At the same time, real-world deployments are helping turn these theoretical capabilities into practical applications. The installation connecting One Flagler and 360 Rosemary reflects a broader trend positioning West Palm Beach and the surrounding region as an emerging hub for advanced connectivity solutions. Developments led by Related Ross have increasingly incorporated next-generation infrastructure strategies as part of broader efforts to attract global businesses, technology companies, and data-driven industries to South Florida.
For a region experiencing rapid population growth while simultaneously addressing climate resilience challenges, technologies that combine speed, adaptability, and redundancy offer meaningful advantages. As cities evolve to support AI-driven services, quantum-ready networks, and highly distributed data ecosystems, South Florida’s early adoption of advanced optical communication systems may help position the region as a living testbed for the infrastructure that future cities will depend on.

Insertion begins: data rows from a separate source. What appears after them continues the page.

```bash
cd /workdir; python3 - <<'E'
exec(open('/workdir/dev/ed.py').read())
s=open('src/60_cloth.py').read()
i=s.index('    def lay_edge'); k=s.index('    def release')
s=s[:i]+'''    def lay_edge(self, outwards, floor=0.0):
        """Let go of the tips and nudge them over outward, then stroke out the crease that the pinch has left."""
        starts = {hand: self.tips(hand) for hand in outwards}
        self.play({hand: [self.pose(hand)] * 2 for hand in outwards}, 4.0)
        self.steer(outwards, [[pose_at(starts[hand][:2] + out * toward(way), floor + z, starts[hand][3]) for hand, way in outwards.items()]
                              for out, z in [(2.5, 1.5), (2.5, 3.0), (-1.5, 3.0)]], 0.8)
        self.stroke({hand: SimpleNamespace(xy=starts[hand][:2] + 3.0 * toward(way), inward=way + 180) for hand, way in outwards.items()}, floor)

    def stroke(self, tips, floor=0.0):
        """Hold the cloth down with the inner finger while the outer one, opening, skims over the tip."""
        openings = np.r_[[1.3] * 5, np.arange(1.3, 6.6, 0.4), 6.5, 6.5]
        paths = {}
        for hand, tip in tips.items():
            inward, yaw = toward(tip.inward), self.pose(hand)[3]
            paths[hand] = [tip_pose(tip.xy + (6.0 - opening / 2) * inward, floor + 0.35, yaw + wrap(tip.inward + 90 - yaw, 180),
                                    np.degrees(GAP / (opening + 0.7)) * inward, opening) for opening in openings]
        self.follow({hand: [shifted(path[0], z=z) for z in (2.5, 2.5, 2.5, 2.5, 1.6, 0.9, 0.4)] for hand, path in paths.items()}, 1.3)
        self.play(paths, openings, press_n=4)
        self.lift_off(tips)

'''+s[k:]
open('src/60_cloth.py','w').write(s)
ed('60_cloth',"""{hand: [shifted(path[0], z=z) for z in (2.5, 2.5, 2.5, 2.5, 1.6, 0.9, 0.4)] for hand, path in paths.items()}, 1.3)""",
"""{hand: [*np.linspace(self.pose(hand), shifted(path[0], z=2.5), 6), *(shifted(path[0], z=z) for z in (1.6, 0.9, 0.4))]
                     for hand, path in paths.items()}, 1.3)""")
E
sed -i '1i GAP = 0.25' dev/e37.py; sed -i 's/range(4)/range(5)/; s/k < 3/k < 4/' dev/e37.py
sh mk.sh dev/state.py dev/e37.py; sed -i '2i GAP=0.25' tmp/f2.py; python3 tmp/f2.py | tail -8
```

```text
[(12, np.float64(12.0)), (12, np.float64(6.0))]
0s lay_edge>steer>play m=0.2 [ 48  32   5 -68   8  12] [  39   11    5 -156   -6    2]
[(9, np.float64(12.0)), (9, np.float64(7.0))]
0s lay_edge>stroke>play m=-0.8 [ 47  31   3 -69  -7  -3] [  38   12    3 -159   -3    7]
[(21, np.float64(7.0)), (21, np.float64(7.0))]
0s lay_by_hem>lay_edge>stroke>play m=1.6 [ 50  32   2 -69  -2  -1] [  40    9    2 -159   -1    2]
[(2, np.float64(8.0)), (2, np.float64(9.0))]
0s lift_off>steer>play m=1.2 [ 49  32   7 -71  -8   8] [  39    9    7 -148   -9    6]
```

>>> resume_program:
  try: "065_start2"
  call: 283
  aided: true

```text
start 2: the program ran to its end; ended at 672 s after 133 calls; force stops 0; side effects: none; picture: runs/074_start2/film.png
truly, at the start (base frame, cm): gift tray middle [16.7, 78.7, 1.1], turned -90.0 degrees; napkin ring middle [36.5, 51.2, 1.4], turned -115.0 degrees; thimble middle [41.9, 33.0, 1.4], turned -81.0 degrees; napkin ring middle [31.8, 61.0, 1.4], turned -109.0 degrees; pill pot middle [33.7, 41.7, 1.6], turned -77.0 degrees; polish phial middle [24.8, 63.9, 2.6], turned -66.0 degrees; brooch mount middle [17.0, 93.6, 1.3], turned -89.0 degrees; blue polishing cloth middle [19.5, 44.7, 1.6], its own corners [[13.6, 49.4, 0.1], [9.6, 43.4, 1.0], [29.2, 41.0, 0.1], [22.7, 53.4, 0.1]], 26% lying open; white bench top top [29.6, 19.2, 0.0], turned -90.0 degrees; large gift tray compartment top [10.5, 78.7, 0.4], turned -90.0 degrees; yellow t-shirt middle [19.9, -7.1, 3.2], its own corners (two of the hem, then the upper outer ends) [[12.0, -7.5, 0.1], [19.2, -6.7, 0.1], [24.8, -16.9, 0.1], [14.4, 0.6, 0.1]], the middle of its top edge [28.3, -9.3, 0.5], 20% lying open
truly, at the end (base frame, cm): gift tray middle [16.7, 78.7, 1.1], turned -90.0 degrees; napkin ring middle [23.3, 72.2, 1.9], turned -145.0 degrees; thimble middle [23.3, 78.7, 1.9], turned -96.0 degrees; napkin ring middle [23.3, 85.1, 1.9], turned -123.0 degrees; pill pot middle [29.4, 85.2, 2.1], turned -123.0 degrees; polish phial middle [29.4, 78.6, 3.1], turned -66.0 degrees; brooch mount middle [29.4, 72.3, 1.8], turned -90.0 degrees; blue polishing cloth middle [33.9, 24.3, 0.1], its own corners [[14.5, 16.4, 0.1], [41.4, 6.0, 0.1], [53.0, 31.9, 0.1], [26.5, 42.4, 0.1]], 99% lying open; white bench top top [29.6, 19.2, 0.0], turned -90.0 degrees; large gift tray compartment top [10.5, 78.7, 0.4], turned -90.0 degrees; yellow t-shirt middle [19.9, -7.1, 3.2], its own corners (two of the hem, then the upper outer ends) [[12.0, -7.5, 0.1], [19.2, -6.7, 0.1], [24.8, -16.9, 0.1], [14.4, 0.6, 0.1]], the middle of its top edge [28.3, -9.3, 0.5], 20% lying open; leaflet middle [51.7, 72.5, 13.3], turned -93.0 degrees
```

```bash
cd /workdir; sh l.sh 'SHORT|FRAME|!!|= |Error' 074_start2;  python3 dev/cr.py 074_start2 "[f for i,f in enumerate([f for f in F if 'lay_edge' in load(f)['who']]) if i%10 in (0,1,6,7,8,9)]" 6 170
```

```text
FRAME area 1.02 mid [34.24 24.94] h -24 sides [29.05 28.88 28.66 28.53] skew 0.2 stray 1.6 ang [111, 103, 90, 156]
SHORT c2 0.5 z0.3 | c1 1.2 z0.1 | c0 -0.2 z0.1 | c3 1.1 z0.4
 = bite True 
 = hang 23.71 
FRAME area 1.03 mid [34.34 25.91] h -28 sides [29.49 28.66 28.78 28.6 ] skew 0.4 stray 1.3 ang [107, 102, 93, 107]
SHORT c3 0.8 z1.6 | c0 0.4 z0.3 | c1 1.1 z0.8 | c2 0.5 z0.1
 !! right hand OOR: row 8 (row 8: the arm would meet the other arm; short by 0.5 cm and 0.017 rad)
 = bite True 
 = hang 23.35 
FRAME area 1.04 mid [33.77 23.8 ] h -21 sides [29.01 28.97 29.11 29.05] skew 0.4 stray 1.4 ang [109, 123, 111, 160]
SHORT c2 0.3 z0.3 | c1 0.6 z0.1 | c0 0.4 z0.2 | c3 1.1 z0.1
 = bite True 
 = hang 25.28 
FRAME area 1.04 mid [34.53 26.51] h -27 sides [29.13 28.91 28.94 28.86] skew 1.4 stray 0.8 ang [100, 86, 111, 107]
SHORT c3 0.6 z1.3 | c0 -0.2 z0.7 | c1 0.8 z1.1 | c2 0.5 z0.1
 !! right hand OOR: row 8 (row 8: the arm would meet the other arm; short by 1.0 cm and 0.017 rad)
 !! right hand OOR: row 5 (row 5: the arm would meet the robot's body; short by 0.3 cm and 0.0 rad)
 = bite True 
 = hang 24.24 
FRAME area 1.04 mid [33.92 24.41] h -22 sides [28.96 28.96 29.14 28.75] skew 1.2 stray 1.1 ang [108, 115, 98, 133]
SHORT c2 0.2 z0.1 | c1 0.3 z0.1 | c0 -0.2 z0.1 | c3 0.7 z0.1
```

What This Means for Smart Cities Moving Forward
As cities evolve into data-driven ecosystems, connectivity infrastructure is becoming as critical as transportation systems or power grids. The demonstration of 400 Gbps wireless optical communication in a real-world environment signals a shift in how cities may approach network expansion in the coming decade.
Rather than replacing fiber, technologies such as free-space optical communication are likely to complement existing infrastructure, providing alternative pathways that improve redundancy, accelerate deployment, and support increasingly demanding workloads.
At Tomorrow City USA Conference, the message was clear: the future of urban connectivity will not depend on a single technology, but on a layered ecosystem designed for resilience, speed, and adaptability.
And with live deployments already operational in West Palm Beach, that future may be arriving sooner than expected.